Generations have cared about the Daily because they care about the answers to these questions. We all still do.

It was both its historical significance and this crucial role in campus life that led three partners—the Board for Student Publications, the Bentley Historical Library, and U-M Library’s Information Technology Division—to work together with the financial support of the four-generation alumni family of John B. Kemp to produce the magnificent digital, searchable archive of the Daily. U-M President Mark Schlissel presided over a March 30 dedication ceremony that launched the archive.

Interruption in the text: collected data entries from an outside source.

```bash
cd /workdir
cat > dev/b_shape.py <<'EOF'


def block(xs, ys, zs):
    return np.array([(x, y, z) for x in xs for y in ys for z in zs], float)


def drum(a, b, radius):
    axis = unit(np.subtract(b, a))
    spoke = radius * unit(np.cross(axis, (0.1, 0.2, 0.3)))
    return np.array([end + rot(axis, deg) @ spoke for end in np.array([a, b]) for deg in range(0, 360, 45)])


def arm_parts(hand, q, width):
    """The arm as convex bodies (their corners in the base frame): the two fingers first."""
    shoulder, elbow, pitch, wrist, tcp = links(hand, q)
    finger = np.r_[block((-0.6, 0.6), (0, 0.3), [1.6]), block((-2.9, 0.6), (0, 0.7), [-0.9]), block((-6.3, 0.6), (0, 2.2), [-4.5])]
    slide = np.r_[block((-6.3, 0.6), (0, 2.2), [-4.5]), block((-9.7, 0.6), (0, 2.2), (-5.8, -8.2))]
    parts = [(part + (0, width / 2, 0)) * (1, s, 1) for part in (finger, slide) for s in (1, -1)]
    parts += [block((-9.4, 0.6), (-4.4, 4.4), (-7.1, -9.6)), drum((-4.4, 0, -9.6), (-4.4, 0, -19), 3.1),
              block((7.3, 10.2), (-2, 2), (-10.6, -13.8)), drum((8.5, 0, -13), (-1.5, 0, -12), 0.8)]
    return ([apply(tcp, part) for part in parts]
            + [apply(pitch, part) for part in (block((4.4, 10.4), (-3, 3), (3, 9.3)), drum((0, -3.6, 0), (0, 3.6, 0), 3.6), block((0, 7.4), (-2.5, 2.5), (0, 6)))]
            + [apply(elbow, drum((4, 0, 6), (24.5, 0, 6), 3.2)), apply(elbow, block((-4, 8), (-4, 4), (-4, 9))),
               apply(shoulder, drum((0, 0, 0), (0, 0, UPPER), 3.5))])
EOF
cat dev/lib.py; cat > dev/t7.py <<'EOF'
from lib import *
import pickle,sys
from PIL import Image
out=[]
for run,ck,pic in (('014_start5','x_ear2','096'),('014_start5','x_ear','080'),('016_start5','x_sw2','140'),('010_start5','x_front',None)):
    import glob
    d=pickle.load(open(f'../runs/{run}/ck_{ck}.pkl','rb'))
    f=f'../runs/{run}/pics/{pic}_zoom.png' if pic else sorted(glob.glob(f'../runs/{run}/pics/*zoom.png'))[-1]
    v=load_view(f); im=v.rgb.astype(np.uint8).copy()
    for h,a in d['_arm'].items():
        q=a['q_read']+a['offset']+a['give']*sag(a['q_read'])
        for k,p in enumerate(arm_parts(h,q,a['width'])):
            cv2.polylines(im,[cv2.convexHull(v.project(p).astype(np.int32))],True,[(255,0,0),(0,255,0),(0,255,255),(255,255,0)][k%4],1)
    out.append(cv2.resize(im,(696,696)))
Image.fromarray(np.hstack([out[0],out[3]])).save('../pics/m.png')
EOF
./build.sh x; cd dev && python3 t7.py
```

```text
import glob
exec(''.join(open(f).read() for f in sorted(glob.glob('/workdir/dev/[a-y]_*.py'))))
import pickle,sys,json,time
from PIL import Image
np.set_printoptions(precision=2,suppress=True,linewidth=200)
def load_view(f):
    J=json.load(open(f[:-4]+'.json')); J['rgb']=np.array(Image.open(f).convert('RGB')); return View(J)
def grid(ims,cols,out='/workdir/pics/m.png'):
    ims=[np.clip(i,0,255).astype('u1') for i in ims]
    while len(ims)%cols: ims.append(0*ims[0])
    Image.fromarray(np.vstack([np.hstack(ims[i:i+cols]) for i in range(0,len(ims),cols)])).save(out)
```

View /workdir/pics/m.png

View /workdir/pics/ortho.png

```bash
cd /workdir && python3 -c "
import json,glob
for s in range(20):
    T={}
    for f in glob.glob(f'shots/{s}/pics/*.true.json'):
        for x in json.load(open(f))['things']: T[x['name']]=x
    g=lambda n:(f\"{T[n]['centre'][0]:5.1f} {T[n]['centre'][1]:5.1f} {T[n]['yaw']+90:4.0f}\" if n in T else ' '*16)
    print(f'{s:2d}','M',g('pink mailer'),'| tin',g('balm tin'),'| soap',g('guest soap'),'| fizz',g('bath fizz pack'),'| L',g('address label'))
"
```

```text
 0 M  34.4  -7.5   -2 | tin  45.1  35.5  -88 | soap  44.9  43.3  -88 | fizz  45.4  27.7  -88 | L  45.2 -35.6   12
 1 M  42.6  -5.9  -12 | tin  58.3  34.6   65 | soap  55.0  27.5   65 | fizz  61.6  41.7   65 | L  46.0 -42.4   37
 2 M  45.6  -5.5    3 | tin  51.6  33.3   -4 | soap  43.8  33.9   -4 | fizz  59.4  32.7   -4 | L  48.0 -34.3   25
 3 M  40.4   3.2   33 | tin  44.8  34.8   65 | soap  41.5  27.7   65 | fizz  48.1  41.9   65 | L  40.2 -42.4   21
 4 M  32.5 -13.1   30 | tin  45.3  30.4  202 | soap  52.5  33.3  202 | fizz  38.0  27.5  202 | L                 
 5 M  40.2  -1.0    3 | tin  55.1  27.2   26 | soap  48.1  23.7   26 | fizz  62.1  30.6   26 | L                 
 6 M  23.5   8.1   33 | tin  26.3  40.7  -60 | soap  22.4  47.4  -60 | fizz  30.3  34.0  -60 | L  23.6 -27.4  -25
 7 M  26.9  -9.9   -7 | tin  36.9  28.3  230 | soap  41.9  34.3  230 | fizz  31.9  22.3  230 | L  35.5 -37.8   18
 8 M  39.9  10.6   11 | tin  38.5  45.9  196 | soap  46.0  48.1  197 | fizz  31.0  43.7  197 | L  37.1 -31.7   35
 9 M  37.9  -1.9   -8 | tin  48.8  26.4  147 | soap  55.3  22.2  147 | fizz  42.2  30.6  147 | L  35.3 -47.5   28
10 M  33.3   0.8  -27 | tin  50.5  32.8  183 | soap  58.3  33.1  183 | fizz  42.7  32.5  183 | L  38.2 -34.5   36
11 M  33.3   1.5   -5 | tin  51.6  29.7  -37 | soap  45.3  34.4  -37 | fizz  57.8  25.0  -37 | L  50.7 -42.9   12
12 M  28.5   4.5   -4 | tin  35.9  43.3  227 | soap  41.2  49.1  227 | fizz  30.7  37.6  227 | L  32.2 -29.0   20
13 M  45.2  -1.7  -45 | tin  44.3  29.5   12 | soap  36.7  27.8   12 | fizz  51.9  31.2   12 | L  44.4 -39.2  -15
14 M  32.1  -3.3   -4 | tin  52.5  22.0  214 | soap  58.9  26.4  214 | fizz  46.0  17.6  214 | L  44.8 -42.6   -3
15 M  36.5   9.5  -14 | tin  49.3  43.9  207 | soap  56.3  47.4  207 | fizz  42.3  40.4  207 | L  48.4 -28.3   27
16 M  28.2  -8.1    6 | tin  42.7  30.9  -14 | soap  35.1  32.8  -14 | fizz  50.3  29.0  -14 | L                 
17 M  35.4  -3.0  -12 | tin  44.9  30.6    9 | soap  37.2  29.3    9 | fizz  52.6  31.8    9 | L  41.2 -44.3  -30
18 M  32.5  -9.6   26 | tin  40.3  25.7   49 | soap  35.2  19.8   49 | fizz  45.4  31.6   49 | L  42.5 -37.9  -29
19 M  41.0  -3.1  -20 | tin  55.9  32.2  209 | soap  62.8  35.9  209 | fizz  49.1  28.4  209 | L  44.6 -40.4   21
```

The digital archive was a daunting task at the outset. The 316 bound volumes of the Daily at the Bentley each had to be disbound by staff so that every one of the more than 200,000 pages could be prepared (and in some cases repaired) for digital scanning. U-M Library staff prepared a state-of-the-art archive and website (digital.bentley.umich.edu/midaily) for the project.

And then, as if by magic, the past began to appear: A 1931 story about a freshman from Grand Rapids named Gerald Ford who handled himself “more like a football player should.” An announcement in 1937 that two-time Hopwood Award winner Arthur Miller was contributing a new article on rooming houses to the Gargoyle. A report that Sen. John F. Kennedy spoke on the steps on the Michigan Union. Coverage of the horrors of Sept. 11 and the moving campus response to it.

The Daily is, in short, an astonishing documentation of University and American history.

And it is there for you to discover. Pick a date, a name, a topic—your family, your friends, yourself! Anything between 1890 and 2014 is now at hand in an archive that will be updated annually. Or just look for inspiration.


Terrence J. (Terry) McDonald became the director of the U-M Bentley Historical Library in 2013 after serving as dean of the College of Literature, Science, and the Arts for 10 years. He joined the faculty after receiving his doctorate in American history from Stanford University and is currently an Arthur F. Thurnau Professor and Professor of History in LSA.